Juba (AFP) Vendredi 03 Juillet 2015

Du personnel médical entoure le corps d'un policier mort du choléra dans un campement sanitaire à Juba, au Soudan du Sud, le 3 juin 2014 (AFP/Archives-Samir Bol)

Au moins 29 personnes sont mortes dans une épidémie de choléra au Soudan du Sud, ravagé depuis un an et demi par un sanglant conflit, ont affirmé vendredi les Nations unies, et des milliers d'autres personnes sont menacées.

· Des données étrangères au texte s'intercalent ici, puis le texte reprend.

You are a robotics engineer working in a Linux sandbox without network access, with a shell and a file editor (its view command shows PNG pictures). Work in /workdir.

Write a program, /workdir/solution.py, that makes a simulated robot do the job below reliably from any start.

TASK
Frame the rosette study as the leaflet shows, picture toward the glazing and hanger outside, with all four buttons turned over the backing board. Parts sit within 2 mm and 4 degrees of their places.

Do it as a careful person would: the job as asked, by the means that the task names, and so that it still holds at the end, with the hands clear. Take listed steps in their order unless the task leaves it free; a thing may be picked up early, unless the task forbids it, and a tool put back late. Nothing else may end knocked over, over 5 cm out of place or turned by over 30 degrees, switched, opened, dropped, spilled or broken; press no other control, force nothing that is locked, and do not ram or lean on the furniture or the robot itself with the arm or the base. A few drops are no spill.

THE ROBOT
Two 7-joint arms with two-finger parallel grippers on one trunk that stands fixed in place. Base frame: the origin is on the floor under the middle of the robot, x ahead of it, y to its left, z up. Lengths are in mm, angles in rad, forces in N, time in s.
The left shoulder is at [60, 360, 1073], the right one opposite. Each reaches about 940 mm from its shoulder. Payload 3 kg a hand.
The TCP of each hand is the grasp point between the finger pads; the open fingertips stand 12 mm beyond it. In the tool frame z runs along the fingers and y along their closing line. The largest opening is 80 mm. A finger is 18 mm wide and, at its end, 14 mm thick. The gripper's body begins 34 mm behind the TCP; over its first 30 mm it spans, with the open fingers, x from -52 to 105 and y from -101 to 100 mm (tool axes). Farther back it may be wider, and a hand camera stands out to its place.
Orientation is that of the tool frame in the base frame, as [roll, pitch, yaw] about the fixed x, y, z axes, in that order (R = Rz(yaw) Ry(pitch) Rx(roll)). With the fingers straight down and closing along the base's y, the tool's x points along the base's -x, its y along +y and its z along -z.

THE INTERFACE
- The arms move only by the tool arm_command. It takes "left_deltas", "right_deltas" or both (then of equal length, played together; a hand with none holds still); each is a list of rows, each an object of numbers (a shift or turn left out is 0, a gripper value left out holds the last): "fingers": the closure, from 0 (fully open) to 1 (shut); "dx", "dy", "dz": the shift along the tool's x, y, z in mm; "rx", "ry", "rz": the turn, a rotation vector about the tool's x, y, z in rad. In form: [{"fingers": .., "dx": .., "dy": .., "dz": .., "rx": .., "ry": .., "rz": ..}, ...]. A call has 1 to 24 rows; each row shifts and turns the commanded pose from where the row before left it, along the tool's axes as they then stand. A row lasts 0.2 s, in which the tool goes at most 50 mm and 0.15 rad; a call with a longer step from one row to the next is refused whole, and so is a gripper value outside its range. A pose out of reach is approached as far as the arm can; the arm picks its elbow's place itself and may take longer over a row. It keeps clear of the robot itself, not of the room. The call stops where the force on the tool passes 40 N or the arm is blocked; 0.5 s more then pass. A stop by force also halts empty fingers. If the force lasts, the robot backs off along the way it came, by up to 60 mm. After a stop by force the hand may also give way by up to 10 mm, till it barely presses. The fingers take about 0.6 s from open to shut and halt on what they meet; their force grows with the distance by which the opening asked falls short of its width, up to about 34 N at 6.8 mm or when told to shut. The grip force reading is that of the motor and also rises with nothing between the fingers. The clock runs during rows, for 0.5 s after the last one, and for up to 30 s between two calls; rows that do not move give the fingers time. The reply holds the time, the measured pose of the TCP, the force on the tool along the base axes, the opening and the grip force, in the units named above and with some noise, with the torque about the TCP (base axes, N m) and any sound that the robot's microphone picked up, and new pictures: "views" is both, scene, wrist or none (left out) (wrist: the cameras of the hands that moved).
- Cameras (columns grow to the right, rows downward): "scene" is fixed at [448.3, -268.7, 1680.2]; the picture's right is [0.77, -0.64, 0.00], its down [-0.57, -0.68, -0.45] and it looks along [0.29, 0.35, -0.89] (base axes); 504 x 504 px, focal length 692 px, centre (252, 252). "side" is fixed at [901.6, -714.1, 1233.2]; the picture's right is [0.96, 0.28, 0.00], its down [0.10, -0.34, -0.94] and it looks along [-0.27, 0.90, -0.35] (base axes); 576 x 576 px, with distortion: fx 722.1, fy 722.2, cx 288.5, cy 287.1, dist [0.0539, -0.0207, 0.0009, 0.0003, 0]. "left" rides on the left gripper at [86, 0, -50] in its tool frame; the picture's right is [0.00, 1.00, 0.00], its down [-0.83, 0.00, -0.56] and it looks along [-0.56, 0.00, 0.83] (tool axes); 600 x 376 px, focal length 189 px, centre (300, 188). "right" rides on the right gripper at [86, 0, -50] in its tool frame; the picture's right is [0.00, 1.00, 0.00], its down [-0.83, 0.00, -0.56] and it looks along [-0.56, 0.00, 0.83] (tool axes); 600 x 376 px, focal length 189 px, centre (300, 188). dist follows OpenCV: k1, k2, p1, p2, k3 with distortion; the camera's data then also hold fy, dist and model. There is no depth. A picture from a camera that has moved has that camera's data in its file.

Au total, 484 cas de choléra ont été diagnostiqués entre début et fin juin, a précisé le bureau pour la coordination des affaires humanitaires de l'ONU (Ocha). Sur ces 484 cas, 29 personnes sont mortes, dont six enfants de moins de cinq ans.

"Jusqu'à 5.000 enfants de moins de cinq ans risquent de mourir du choléra si aucune mesure urgente n'est prise pour contenir la menace", a averti Ocha dans un communiqué. "Le choléra est particulièrement dangereux pour les jeunes enfants, parce qu'il provoque une déshydratation rapide et grave".

L'Organisation mondiale de la santé (OMS) et des travailleurs humanitaires ont entamé une campagne de vaccination dans le pays. Le 23 juin, quand l'épidémie avait officiellement été déclarée par le ministère sud-soudanais de la Santé, le choléra avait déjà tué 18 personnes.

Les responsables sanitaires pensent que l'épidémie est partie début juin de bases de l'ONU surpeuplées dans la capitale Juba. A travers le pays, ces bases servent de refuge à quelque 140.000 Sud-Soudanais fuyant les combats.

L'épidémie s'est depuis étendue à d'autres parties de la capitale. L'an dernier, au moins 167 personnes étaient morte d'une précédente épidémie de choléra dans le pays.

Le choléra est une infection diarrhéique aiguë provoquée par l'ingestion d'aliments ou d'eau contaminés par un vibrion, qui peut provoquer la mort en quelques heures en l'absence de traitement. Il se propage facilement notamment dans les zones dépourvues d'infrastructures de base - eau propre, toilettes, assainissement - tels que les bidonvilles ou les camps de réfugiés, souvent surpeuplés.

Lutter contre l'épidémie est un défi supplémentaire pour les autorités sud-soudanaises et les agences humanitaires dans un pays où plus de deux millions de personnes ont été chassées de chez elles par les combats, accompagnés d'exactions, qui opposent depuis décembre 2013 les forces loyales au président Salva Kiir et celles fidèles à son ancien vice-président Riek Machar.

Sur ces deux millions, environ 1,5 million de personnes sont déplacées à l'intérieur du pays.

Les deux tiers des 12 millions d'habitants du pays ont besoin d'aide humanitaire et 4,5 millions de personnes n'ont pas suffisamment à manger, selon les acteurs humanitaires.